Грир закрыла глаза, загипнотизированная низким бархатным голосом, легкими касаниями губ, и вздохнула навстречу его дыханию, такому теплому и сладкому. 

С первым неуверенным движением губ мысли пустились вскачь, спутались, и Грир уже не могла вспомнить, почему это неправильно… почему не должна так себя вести. А ведь накануне вечером все понимала. 

Мысли выветрились из головы, когда принц углубил поцелуй, и пришлось раскрыть рот шире. Едва Сев пустил в ход свой язык, как Грир задрожала и подняла руки к его плечам. Она сжала твердые мышцы под красивой тканью и сдалась на милость его губ, возвращая поцелуй. Слияние уст было горячим, словно они идеально подходили друг другу, как две половинки давно утерянной мозаики. 

Грир крепко обняла Севастьяна и со всей страстью прижала ближе. Севастьян удовлетворенно застонал, засунул руки ей под плащ и, поглаживая ладонью спину, притянул к себе. 

Он укутал их в свою плотную накидку, и Грир тут же окружило тепло его тела. Царство зимы вокруг исчезло. Остался лишь он. Крепкое напряженное тело, теплые руки, губы. Восхитительные губы со слабым вкусом кофе с цикорием. 

Принц атаковал ртом, исследовал, пробовал, играл языком, пока Грир не почувствовала томление внизу живота. 

Они цеплялись друг за друга, все углубляя поцелуй. Грир принялась бродить руками по телу Севастьяна, упиваясь невероятной силой в каждом сантиметре. 

Она застонала, изнемогая, а принц стал гладить ниже и, обхватив ее за попу, прижал к себе еще теснее. Грир ощутила, как что-то выпирает под тканью брюк Севастьяна. Она уже не юная неопытная девица и понимала, что это означает: он хотел ее. 

Стоило бы ужаснуться, ведь она наедине с молодым здоровым мужчиной в весьма недвусмысленном положении, которое ведет к одному – тому, что стоит приберечь для мужа. 

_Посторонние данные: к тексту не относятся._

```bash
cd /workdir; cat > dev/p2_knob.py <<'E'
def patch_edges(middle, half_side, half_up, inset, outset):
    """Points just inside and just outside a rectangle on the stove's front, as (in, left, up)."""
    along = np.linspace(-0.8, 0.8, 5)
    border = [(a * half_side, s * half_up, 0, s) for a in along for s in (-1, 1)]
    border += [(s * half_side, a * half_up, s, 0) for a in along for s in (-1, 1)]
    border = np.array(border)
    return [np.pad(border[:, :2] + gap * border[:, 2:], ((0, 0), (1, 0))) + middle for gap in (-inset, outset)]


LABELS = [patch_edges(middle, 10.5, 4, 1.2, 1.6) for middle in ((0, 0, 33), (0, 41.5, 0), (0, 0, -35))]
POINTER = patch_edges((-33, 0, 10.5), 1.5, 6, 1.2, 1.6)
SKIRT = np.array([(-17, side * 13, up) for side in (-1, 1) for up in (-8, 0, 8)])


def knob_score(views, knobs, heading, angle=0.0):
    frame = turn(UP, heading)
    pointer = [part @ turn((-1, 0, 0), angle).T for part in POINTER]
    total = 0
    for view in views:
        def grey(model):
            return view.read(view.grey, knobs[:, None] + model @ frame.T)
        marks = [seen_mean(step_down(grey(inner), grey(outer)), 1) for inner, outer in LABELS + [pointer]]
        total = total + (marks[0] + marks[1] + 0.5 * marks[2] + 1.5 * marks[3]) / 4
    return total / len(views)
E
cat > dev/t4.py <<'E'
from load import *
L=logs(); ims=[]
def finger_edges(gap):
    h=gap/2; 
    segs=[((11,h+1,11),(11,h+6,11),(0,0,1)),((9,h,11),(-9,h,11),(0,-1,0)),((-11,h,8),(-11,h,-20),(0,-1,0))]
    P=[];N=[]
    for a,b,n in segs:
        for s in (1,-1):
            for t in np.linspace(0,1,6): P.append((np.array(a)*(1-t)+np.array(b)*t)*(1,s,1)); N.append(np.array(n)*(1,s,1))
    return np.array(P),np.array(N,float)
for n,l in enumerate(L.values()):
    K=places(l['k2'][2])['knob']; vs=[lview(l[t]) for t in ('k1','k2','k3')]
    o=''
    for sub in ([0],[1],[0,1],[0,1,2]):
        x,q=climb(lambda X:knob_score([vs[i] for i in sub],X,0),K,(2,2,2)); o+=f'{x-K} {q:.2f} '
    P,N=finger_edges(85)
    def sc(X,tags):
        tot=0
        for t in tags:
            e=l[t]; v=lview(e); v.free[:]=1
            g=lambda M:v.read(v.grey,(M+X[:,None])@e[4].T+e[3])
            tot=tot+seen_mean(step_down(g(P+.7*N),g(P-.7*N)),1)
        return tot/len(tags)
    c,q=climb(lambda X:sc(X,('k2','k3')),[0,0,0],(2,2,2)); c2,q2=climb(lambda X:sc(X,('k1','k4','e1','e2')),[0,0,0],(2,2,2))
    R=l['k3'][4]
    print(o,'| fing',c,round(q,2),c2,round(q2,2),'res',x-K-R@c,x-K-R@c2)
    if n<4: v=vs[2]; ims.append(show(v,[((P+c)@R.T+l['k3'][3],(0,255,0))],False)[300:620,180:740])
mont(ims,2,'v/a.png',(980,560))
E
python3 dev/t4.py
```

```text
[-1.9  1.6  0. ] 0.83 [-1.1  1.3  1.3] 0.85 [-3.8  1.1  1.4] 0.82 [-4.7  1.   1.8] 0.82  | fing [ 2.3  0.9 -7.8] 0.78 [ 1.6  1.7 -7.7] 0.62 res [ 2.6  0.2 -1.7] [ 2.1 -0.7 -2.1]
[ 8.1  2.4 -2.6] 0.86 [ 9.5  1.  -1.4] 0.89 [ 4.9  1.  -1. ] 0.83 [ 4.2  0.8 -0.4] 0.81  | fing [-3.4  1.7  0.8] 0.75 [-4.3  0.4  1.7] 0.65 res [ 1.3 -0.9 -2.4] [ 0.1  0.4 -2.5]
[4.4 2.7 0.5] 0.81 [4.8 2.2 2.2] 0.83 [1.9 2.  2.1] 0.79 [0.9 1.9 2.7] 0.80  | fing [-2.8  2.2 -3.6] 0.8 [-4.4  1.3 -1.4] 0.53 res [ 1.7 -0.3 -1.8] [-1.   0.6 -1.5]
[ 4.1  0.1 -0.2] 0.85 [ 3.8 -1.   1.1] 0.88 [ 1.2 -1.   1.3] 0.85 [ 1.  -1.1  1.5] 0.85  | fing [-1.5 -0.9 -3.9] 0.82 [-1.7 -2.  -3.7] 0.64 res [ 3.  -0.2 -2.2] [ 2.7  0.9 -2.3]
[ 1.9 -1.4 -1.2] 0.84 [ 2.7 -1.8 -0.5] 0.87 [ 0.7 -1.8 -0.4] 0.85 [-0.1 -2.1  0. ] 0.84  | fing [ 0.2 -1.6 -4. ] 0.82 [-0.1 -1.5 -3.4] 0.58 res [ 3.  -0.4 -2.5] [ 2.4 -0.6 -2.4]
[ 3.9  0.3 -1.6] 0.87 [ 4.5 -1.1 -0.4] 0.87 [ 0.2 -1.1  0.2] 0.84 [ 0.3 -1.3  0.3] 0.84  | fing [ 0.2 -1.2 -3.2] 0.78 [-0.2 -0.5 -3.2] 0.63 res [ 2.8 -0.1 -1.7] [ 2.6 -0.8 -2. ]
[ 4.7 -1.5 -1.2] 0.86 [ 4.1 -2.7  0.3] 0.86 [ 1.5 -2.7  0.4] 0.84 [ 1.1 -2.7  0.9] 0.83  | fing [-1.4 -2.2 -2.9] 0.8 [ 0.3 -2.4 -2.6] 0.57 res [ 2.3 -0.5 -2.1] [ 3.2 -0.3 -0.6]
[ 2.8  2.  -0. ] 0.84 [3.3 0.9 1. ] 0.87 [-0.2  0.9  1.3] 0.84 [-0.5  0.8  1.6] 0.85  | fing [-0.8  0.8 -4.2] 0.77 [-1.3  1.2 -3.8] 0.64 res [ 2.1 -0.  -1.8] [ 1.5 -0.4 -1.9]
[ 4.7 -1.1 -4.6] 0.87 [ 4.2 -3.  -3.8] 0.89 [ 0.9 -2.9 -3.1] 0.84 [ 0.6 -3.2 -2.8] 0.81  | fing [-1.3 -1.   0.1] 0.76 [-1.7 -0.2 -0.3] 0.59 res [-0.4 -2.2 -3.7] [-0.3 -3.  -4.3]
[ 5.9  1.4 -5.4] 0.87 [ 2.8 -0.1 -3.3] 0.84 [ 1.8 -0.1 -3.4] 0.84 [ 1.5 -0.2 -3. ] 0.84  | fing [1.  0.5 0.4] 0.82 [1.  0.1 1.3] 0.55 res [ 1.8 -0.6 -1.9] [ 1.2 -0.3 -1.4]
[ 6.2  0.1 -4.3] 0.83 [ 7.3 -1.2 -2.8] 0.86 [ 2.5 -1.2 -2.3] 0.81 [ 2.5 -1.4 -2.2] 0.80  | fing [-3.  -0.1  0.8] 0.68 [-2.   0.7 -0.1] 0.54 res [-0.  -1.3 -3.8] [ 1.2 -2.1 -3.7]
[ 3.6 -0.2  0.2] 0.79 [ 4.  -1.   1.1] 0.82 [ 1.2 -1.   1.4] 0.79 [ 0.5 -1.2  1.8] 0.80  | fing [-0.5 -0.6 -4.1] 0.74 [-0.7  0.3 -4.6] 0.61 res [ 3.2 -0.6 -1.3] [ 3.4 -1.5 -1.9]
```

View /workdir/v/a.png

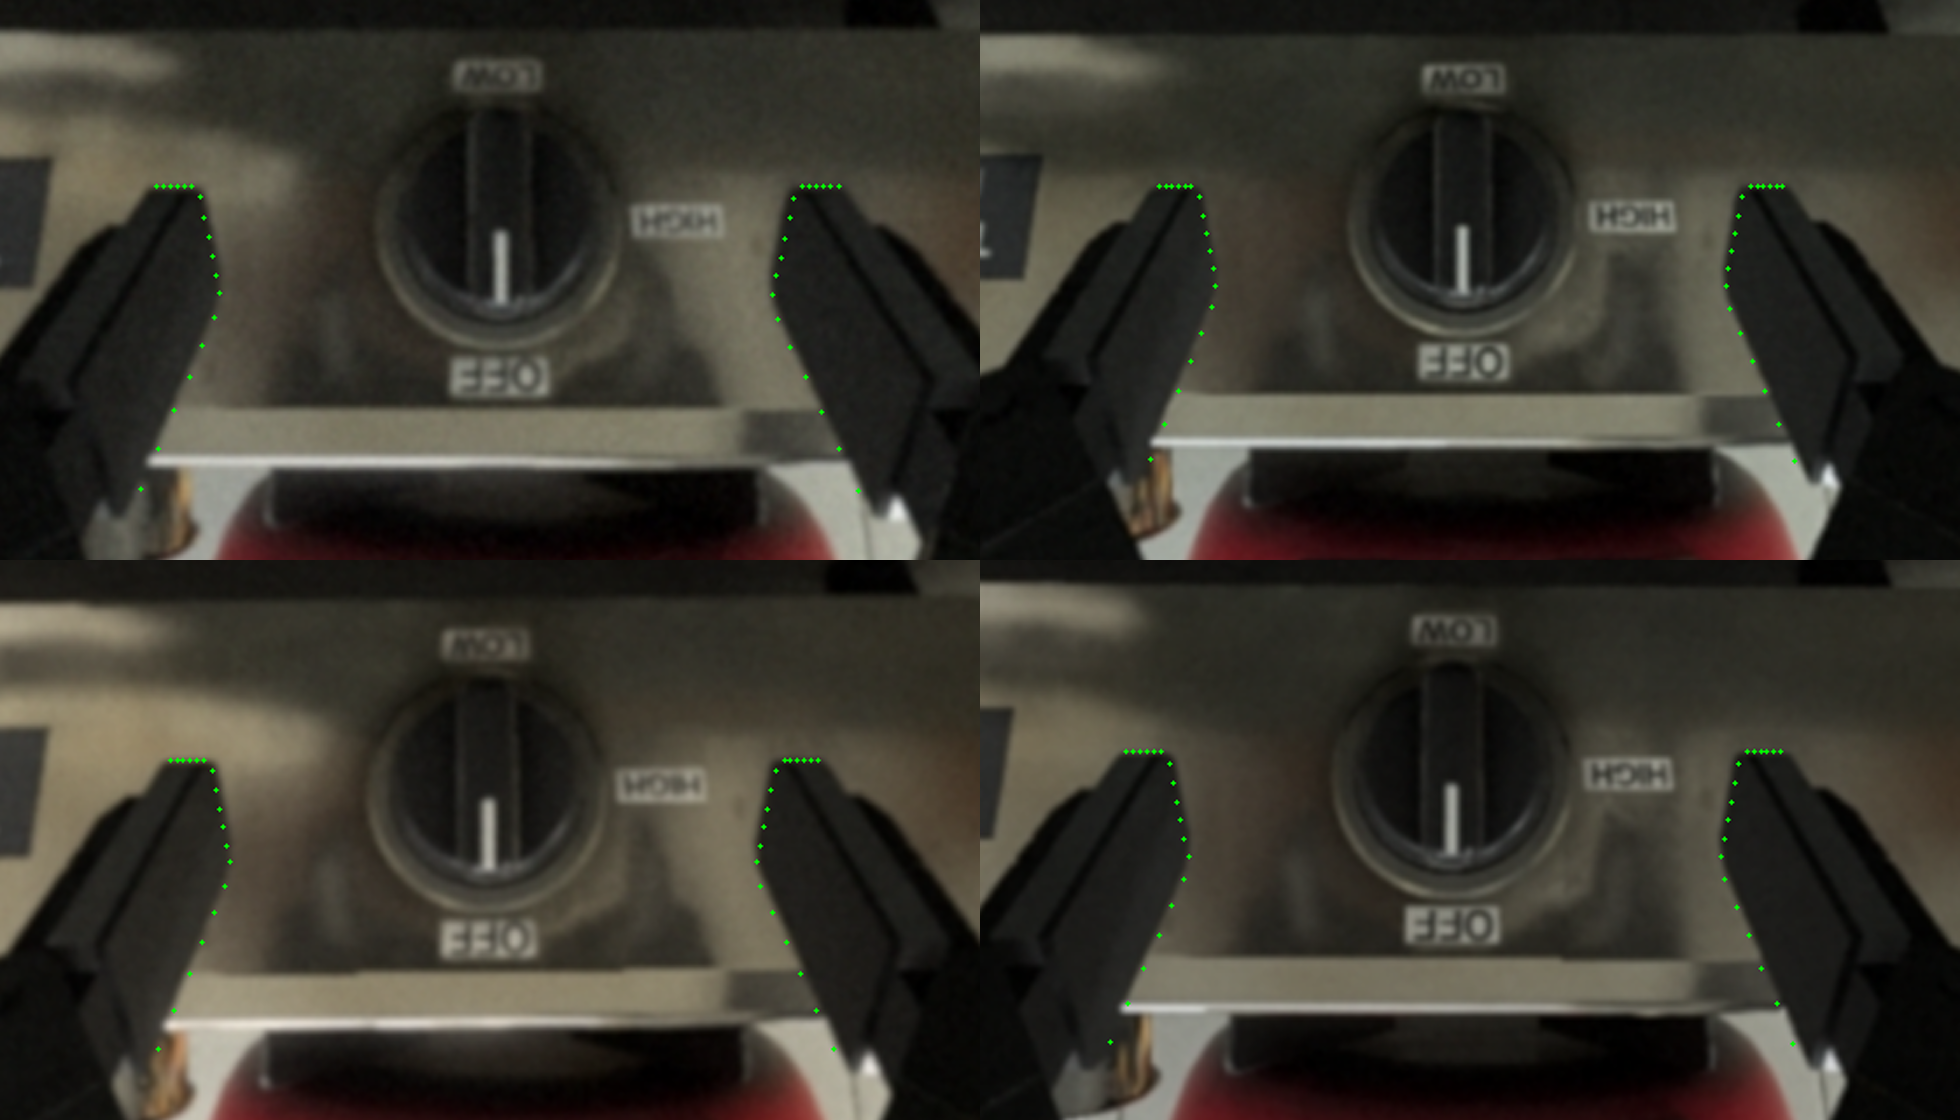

А Грир совсем не волновалась. В ту минуту ей было совершенно все равно. 

Всю жизнь она из кожи вон лезла, пытаясь поступать верно, как ей казалось, совершать хорошие и правильные поступки. Она отчаянно пыталась заслужить одобрение и признание. Даже когда никто этого от нее не ждал. Даже когда все видели перед собой лишь мужеподобную незаконнорожденную дочь распорядителя игр. Но потом Грир осознала, что тот внутренний голос ни разу не сослужил ей доброй службы. Так зачем к нему прислушиваться, если ей все равно никогда не заслужить признания? 

На вкус Сев просто восхитителен. А его поцелуй такой глубокий и приятный – ничего похожего на грубые и слюнявые поцелуи Тревиса. Грир пребывала в блаженстве и не хотела, чтобы все заканчивалось. 

«Этот мужчина точно будет знать, как сделать твой первый раз совершенным». 

До изумления неприличная мысль непрошено пришла в голову, отчего щеки загорелись сильнее, а тело заболело и запылало в таких местах, которые прежде никогда Грир не беспокоили, и она не подозревала, что такое возможно. В его руках она была словно глина. 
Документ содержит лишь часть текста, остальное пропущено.